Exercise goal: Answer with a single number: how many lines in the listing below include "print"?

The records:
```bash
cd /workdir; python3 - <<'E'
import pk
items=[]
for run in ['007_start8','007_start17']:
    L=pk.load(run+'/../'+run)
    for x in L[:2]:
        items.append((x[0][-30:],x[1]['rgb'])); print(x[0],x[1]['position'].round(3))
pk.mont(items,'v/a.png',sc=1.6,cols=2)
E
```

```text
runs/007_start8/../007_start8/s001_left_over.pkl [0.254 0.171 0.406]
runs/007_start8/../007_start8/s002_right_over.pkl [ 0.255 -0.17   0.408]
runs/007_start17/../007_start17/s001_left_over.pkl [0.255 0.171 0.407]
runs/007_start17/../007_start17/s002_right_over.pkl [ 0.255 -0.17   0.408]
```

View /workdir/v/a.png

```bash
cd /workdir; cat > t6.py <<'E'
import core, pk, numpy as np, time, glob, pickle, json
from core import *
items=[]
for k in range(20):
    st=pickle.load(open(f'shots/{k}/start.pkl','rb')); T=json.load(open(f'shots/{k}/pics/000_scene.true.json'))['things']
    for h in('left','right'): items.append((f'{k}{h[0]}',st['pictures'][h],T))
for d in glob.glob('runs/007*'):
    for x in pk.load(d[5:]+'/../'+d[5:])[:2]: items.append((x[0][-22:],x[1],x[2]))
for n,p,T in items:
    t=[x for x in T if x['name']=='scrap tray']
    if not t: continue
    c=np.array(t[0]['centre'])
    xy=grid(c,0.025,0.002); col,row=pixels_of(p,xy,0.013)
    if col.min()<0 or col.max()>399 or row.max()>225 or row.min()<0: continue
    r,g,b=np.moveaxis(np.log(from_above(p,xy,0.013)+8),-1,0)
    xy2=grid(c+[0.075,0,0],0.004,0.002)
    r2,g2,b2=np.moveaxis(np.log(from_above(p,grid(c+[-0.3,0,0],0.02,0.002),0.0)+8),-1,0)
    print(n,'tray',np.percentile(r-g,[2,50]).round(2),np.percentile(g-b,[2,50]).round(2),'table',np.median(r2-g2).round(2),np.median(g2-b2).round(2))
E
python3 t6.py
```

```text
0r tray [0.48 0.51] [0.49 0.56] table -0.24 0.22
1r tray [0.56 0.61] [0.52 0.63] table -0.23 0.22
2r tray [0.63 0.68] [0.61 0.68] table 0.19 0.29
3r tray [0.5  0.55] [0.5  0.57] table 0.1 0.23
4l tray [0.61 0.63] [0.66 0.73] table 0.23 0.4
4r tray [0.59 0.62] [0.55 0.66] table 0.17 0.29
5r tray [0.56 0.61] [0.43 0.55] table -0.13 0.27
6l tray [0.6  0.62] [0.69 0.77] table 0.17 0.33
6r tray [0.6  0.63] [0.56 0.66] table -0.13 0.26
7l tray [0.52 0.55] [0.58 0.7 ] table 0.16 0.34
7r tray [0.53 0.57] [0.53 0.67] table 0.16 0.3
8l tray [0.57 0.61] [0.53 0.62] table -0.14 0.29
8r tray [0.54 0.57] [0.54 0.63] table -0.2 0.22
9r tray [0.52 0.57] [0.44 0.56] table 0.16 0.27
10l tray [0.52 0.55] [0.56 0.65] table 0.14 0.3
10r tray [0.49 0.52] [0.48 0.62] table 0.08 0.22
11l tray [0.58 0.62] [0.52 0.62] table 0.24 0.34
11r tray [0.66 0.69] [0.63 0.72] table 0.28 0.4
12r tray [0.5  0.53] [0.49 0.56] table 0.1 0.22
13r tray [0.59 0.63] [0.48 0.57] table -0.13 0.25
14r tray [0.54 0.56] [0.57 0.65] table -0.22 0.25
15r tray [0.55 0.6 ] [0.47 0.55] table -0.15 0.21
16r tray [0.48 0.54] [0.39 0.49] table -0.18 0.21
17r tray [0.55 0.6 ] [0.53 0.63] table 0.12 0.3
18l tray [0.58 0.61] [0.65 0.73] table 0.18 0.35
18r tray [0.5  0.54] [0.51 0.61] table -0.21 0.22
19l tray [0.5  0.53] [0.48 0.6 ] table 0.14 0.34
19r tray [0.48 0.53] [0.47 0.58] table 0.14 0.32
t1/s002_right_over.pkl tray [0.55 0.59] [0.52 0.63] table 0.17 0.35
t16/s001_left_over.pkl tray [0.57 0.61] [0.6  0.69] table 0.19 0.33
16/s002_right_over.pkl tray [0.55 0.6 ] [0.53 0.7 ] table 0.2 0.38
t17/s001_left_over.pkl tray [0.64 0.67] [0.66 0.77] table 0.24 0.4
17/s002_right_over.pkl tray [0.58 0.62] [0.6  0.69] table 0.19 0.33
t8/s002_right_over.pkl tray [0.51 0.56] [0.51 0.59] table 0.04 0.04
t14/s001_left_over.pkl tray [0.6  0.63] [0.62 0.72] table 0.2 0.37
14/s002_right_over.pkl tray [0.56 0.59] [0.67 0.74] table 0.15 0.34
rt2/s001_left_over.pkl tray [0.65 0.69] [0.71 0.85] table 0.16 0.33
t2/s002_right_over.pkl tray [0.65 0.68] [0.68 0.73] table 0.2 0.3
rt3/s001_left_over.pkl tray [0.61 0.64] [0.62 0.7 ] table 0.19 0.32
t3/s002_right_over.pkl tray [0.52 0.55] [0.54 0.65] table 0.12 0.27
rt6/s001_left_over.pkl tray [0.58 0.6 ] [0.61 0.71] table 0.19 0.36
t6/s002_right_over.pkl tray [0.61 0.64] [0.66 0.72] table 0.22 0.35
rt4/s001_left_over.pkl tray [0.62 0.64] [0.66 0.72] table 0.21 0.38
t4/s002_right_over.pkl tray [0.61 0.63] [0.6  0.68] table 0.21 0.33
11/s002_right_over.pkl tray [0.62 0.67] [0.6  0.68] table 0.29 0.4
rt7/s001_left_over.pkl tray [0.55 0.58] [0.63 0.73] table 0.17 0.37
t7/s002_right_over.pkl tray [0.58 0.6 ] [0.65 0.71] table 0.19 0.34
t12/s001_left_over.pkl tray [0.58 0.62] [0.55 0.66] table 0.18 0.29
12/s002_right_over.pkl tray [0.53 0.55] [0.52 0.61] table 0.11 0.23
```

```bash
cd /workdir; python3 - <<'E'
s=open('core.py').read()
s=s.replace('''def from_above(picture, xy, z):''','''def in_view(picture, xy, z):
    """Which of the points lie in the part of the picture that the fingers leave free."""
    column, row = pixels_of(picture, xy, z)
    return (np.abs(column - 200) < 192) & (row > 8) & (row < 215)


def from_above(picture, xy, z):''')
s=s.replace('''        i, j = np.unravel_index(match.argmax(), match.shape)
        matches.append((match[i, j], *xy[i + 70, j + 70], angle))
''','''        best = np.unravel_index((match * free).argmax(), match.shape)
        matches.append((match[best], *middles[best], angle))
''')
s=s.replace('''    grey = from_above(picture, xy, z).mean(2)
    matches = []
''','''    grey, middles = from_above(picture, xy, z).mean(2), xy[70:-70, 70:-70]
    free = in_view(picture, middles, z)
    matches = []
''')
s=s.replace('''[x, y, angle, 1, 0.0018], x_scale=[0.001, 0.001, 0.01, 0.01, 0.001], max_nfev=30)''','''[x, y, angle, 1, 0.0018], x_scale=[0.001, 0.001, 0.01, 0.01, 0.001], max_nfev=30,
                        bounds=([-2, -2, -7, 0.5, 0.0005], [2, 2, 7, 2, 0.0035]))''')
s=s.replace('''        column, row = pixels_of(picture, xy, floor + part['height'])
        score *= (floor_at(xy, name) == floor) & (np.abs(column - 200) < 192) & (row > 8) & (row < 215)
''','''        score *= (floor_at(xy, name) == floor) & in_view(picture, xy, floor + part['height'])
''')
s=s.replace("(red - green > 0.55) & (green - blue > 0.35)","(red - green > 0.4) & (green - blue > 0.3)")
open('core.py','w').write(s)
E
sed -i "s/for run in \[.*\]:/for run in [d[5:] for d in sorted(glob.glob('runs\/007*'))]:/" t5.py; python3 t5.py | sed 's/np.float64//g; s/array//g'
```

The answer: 2